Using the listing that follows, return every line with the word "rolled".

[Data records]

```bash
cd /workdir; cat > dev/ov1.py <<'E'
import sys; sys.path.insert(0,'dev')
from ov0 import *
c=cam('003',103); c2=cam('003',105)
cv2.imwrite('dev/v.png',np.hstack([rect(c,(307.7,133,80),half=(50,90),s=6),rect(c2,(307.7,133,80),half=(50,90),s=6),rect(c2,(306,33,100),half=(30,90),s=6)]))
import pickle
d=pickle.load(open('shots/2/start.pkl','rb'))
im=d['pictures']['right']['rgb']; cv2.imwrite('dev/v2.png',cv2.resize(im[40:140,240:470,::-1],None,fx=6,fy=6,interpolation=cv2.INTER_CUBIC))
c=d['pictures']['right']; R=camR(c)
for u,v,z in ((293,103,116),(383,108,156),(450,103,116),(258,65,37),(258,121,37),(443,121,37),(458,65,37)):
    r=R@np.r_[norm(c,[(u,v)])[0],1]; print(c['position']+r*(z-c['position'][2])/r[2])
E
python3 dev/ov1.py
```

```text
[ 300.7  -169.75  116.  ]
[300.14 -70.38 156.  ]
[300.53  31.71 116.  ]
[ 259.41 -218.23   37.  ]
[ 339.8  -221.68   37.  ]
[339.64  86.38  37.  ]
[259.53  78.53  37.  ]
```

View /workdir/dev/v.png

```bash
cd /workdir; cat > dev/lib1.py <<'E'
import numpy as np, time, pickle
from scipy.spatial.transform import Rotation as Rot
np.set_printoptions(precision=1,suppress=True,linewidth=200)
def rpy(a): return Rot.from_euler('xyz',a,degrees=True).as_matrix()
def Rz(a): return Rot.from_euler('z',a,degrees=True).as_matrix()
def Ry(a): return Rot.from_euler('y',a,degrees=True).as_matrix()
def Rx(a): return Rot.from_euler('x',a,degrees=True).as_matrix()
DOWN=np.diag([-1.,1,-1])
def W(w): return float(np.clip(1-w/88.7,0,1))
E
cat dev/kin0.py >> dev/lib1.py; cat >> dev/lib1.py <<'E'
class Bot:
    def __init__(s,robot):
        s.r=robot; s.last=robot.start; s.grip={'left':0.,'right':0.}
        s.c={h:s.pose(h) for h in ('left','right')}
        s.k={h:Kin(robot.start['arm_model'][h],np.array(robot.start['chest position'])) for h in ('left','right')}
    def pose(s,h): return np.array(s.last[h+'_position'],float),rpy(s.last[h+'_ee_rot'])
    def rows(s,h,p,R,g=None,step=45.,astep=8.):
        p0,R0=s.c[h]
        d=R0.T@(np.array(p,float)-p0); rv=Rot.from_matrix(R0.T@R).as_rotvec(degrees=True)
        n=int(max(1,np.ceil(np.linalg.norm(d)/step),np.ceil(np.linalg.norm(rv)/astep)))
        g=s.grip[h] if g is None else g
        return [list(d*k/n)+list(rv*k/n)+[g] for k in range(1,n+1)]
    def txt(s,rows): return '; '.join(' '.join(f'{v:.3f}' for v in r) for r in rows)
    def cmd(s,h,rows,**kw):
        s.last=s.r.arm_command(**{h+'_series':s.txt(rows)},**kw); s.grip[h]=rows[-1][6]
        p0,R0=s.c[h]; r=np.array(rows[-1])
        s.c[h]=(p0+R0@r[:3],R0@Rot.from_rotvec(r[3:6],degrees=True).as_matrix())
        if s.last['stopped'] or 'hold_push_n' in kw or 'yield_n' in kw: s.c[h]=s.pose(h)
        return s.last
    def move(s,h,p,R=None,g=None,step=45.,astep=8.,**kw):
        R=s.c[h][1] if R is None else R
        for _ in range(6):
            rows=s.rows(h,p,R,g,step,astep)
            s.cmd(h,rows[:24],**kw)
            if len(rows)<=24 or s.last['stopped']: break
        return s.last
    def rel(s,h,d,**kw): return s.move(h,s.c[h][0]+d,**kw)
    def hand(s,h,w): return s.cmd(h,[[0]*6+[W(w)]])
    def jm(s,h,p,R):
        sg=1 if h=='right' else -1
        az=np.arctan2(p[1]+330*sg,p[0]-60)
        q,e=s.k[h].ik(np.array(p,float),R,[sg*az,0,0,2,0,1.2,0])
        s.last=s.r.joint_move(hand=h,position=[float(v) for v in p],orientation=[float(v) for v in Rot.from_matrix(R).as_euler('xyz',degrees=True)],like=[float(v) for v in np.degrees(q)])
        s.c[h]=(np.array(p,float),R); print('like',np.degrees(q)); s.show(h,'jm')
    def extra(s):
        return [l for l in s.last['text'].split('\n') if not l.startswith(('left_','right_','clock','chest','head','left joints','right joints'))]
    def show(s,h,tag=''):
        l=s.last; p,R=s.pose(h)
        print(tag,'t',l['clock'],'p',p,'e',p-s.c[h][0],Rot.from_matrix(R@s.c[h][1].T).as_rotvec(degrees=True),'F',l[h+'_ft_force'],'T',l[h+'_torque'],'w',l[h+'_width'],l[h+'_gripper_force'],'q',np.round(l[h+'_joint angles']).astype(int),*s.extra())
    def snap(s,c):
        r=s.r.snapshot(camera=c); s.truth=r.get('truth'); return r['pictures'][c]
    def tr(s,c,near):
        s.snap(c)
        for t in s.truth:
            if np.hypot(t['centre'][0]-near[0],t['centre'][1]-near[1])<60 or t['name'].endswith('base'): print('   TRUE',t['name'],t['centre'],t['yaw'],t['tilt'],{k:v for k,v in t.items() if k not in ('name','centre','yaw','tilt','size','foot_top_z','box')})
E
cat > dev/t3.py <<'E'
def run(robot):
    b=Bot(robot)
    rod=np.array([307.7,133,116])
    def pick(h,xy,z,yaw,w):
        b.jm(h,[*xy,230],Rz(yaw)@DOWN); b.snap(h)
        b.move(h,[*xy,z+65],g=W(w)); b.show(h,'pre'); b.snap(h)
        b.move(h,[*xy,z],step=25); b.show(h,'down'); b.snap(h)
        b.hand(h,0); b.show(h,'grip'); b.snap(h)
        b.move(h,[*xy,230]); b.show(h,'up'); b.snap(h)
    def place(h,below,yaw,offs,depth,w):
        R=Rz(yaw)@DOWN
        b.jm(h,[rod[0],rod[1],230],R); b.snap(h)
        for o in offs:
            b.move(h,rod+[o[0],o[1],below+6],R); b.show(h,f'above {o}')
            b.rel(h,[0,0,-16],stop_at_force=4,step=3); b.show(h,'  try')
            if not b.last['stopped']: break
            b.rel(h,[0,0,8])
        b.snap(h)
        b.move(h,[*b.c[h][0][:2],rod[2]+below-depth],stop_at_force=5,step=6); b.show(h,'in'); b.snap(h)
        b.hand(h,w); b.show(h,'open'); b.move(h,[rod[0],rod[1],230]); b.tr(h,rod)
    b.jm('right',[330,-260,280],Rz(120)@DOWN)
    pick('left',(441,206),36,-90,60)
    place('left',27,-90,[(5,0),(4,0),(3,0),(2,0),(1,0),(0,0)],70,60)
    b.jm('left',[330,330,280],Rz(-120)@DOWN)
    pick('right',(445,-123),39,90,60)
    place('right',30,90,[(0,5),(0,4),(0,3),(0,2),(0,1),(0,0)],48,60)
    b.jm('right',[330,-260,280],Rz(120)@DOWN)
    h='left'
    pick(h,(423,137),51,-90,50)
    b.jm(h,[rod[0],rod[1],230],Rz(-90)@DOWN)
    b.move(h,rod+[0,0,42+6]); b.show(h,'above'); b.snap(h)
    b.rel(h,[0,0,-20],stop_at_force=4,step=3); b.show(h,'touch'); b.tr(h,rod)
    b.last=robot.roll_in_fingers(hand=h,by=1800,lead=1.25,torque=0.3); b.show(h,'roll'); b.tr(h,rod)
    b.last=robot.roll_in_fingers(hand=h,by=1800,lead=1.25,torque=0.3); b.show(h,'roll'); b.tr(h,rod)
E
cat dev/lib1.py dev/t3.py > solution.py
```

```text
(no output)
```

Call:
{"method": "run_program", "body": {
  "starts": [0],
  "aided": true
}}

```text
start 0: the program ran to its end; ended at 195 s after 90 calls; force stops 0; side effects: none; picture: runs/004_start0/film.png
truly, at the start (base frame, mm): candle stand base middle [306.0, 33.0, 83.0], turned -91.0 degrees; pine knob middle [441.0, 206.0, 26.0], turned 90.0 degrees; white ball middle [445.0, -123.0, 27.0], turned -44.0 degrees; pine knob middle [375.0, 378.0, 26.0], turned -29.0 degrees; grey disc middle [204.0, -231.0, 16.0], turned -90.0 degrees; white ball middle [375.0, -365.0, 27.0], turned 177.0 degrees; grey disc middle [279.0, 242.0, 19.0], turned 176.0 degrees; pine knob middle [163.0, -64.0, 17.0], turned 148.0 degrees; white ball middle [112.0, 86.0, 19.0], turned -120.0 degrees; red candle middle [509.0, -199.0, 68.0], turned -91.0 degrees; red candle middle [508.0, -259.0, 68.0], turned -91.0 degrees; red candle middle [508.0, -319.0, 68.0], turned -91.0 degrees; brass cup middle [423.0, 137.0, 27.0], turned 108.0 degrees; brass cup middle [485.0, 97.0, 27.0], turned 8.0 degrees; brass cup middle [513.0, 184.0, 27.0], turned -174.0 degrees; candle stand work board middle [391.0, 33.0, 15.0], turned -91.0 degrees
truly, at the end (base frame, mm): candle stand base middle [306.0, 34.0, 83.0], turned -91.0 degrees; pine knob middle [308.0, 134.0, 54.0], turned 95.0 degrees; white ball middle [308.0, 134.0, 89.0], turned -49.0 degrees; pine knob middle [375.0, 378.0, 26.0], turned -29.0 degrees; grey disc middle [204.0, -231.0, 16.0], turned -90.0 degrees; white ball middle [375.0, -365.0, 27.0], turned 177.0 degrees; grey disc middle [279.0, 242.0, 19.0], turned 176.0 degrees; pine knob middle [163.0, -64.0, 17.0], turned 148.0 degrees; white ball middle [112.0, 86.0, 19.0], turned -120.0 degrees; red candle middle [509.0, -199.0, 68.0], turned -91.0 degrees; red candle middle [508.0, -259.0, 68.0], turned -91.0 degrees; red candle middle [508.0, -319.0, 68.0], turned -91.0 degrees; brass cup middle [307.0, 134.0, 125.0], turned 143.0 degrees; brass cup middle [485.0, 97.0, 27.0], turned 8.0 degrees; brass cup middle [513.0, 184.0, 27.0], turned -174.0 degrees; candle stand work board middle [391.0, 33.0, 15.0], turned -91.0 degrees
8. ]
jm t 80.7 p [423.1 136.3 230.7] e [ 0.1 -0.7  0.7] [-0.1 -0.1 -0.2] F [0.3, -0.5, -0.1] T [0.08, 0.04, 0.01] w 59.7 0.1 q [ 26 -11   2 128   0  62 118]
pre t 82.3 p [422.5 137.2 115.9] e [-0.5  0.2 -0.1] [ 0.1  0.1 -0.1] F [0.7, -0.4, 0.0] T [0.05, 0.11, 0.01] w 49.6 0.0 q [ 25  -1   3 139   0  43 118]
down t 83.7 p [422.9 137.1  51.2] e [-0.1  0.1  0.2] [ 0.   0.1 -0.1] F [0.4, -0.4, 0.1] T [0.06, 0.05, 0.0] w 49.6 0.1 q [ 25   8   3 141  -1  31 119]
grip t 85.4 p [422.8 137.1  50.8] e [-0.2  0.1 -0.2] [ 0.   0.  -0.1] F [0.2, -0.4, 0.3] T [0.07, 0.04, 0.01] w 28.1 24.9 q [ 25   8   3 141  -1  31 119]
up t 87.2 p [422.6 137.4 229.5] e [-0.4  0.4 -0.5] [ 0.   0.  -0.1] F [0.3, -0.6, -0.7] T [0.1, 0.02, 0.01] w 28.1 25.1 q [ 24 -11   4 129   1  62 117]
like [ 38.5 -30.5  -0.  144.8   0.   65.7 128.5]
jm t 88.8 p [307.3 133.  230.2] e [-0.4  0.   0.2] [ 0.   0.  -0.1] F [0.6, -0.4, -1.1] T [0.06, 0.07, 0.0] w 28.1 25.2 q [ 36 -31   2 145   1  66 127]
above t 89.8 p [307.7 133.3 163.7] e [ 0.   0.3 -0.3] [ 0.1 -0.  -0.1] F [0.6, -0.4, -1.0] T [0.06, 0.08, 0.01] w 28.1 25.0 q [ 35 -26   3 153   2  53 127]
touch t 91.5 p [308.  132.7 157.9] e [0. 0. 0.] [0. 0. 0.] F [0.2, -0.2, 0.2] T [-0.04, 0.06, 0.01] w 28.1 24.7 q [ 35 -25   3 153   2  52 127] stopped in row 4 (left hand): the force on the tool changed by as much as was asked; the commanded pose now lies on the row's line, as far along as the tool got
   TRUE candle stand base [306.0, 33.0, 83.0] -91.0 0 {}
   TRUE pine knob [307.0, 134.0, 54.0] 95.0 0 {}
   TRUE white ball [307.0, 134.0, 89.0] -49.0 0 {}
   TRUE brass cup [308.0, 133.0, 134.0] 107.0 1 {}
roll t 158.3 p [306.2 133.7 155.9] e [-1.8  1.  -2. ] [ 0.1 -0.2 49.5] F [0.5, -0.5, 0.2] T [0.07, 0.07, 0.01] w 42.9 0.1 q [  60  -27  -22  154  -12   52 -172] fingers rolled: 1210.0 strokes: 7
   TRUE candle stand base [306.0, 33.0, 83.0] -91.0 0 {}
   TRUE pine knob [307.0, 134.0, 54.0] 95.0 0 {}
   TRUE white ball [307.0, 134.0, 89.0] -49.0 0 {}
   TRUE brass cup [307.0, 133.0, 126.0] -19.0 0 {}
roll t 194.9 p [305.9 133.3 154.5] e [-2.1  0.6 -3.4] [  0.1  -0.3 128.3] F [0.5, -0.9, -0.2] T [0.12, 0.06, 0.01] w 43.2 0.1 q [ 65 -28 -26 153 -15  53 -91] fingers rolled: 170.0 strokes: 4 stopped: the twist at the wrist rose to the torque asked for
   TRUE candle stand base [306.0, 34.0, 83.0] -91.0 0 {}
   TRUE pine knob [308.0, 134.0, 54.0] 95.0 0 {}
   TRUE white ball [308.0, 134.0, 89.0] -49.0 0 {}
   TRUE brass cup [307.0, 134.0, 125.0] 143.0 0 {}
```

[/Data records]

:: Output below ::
roll t 158.3 p [306.2 133.7 155.9] e [-1.8  1.  -2. ] [ 0.1 -0.2 49.5] F [0.5, -0.5, 0.2] T [0.07, 0.07, 0.01] w 42.9 0.1 q [  60  -27  -22  154  -12   52 -172] fingers rolled: 1210.0 strokes: 7
roll t 194.9 p [305.9 133.3 154.5] e [-2.1  0.6 -3.4] [  0.1  -0.3 128.3] F [0.5, -0.9, -0.2] T [0.12, 0.06, 0.01] w 43.2 0.1 q [ 65 -28 -26 153 -15  53 -91] fingers rolled: 170.0 strokes: 4 stopped: the twist at the wrist rose to the torque asked for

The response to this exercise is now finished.